Compression Settings
Taming dynamics so nothing's too loud or too quiet. Every knob explained — threshold, ratio, attack, release, gain, knee — plus go-to starting settings and why good compression is invisible.
Compression limits dynamic range — the gap between loud and soft. You hear tons of it on Spotify and the radio (everything arrives at an even level); a live symphony, by contrast, has zero compression — whisper-quiet one moment, huge the next. Compression squashes those peaks and valleys so a source stays in a controllable, consistent zone.
Classic example: a lead vocalist who’s quiet one moment and belting the next. Compression handles those extremes for you. Brian uses it on a good 80–90% of sources.
The controls
- Threshold — the level (in dB) at which compression kicks in. Below it, nothing happens; above it, the compressor acts.
- Ratio — how hard it pushes back once over the threshold. At 4:1 it takes 4 dB of input to get 1 dB of output past the threshold. Higher = more aggressive; gentle is ~2:1.
- Attack — how fast it clamps down. Instant usually sounds unnatural and clipped, so back it off. ~10–20 ms lets it breathe and sound natural.
- Release — how fast it lets go. Faster release for transient sources (kick, snare); slower/longer for smooth, melodic things (bass, vocals) to sound smoother.
- Output (makeup) gain — compression lowers overall level, so add gain back to match. Push back ~6 dB → add ~6 dB.
- Knee — hard kicks in abruptly at the threshold; soft eases in more gently. (More advanced — leave on auto if unsure. No shame in the auto release button either.)
Watch the GR (gain reduction) meter to see how much it’s pushing back.
Go-to starting point
If a friend called and didn’t know where to start:
- Ratio: about 3:1 to 4:1 on most things.
- Threshold: set so it’s pushing back about −6 dB on the louder parts (a bit more on peaks is fine).
- Attack: ~15–20 ms; Release: faster for drums, slower for vocals/bass.
- Add output gain back to match the bypassed level.
Don’t overdo the built-in compressor
This course uses each console’s built-in compressor on purpose — they’re good, not great. Used moderately they sound fine; crushed really hard they don’t respond as nicely as a premium unit. Be judicious.

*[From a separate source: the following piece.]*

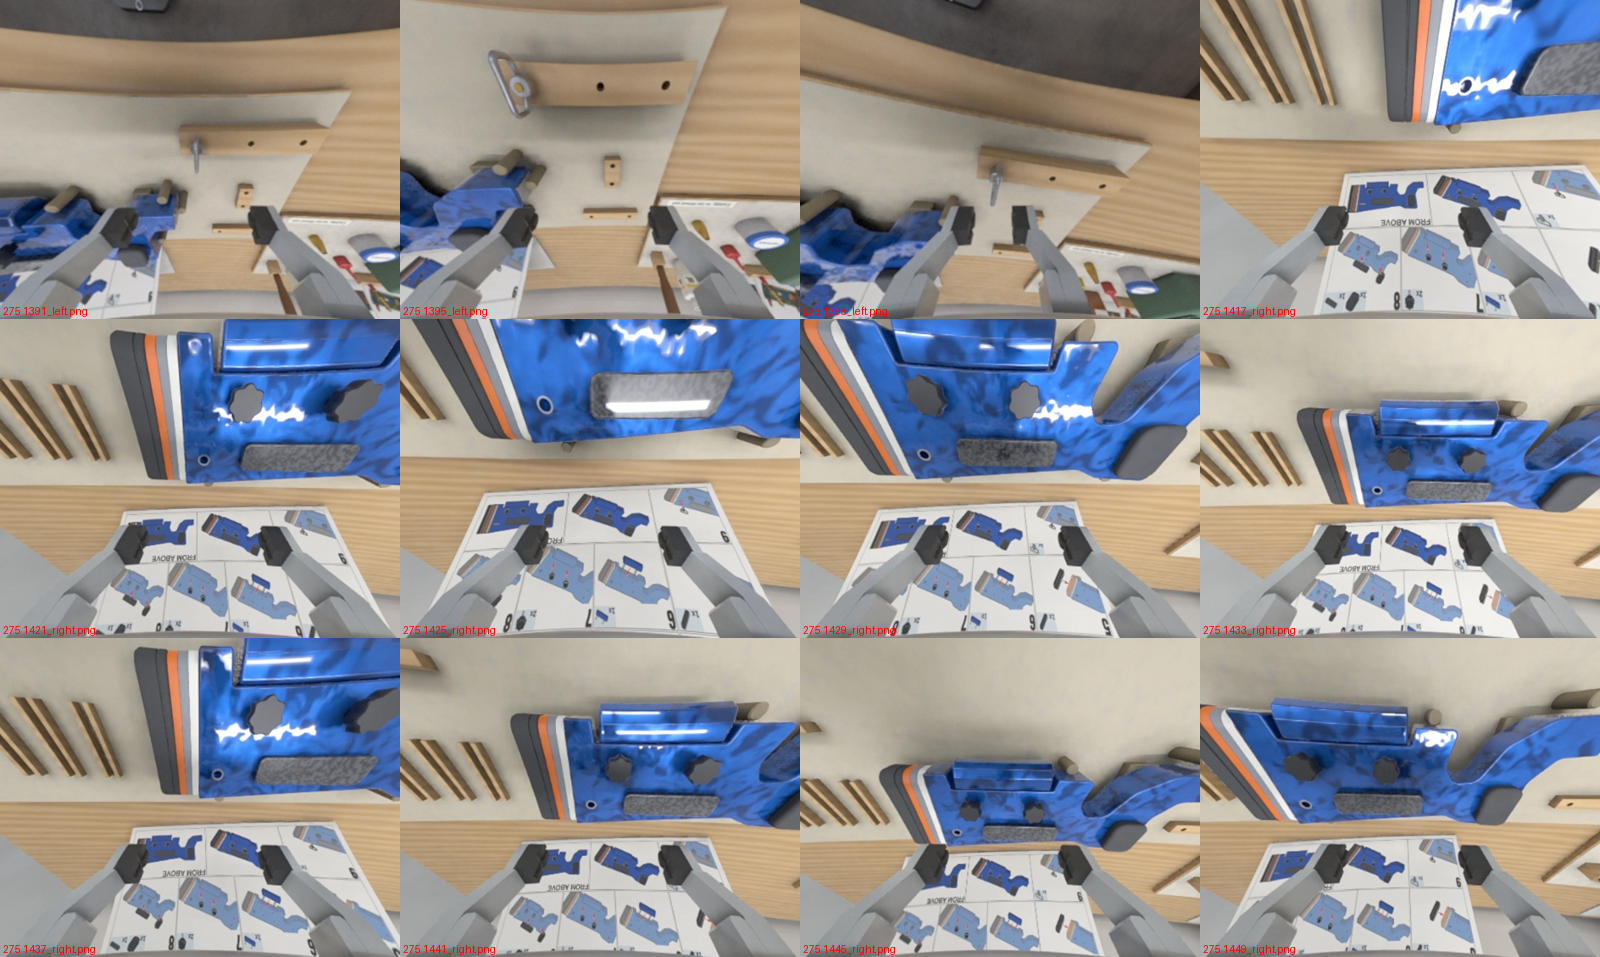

The whole goal: invisible compression. You, the engineer, know it’s working; the average listener should never hear it. The more extreme you go, the more it starts to sound compressed — and the less natural it gets.
Hear it on different sources
- Bass — moderate compression smooths the tone and helps it sit. Extreme settings get audibly “plunky” — sometimes good, usually too much.
- Kick — a great way to hear attack: a super-fast attack clips off the punch and sounds terrible; backing it off to ~15 ms instantly sounds natural. Quicker release keeps it punchy and consistent.
- Vocals — where compression matters most. Many consoles include premium modeled compressors (e.g. an LA-2A emulation). These are dead simple — often just one reduction knob, no attack/release to set — and let you compress harder while still sounding natural. If your board has them, use them.
How to actually learn it
Don’t try to find the subtlety of a kick-drum attack control on a Sunday morning with the whole band waiting. Instead, run multitracks through a virtual soundcheck midweek and just play until you hear what sounds good. (If you’re still on an old analog board, a digital console — even a ~$1,500 Behringer X32 — is worth it for exactly this.) Spend half a day on it; hands-on beats any explanation.
Use your ears, not your eyes.
Application
- Set the go-to starting point (4:1, −6 dB GR) on a vocal and a kick, then tweak by ear.
- Midweek, run a virtual soundcheck and deliberately push compression to extremes so you can hear what each knob does.
- Find out whether your console has premium/modeled compressors and put one on your lead vocal.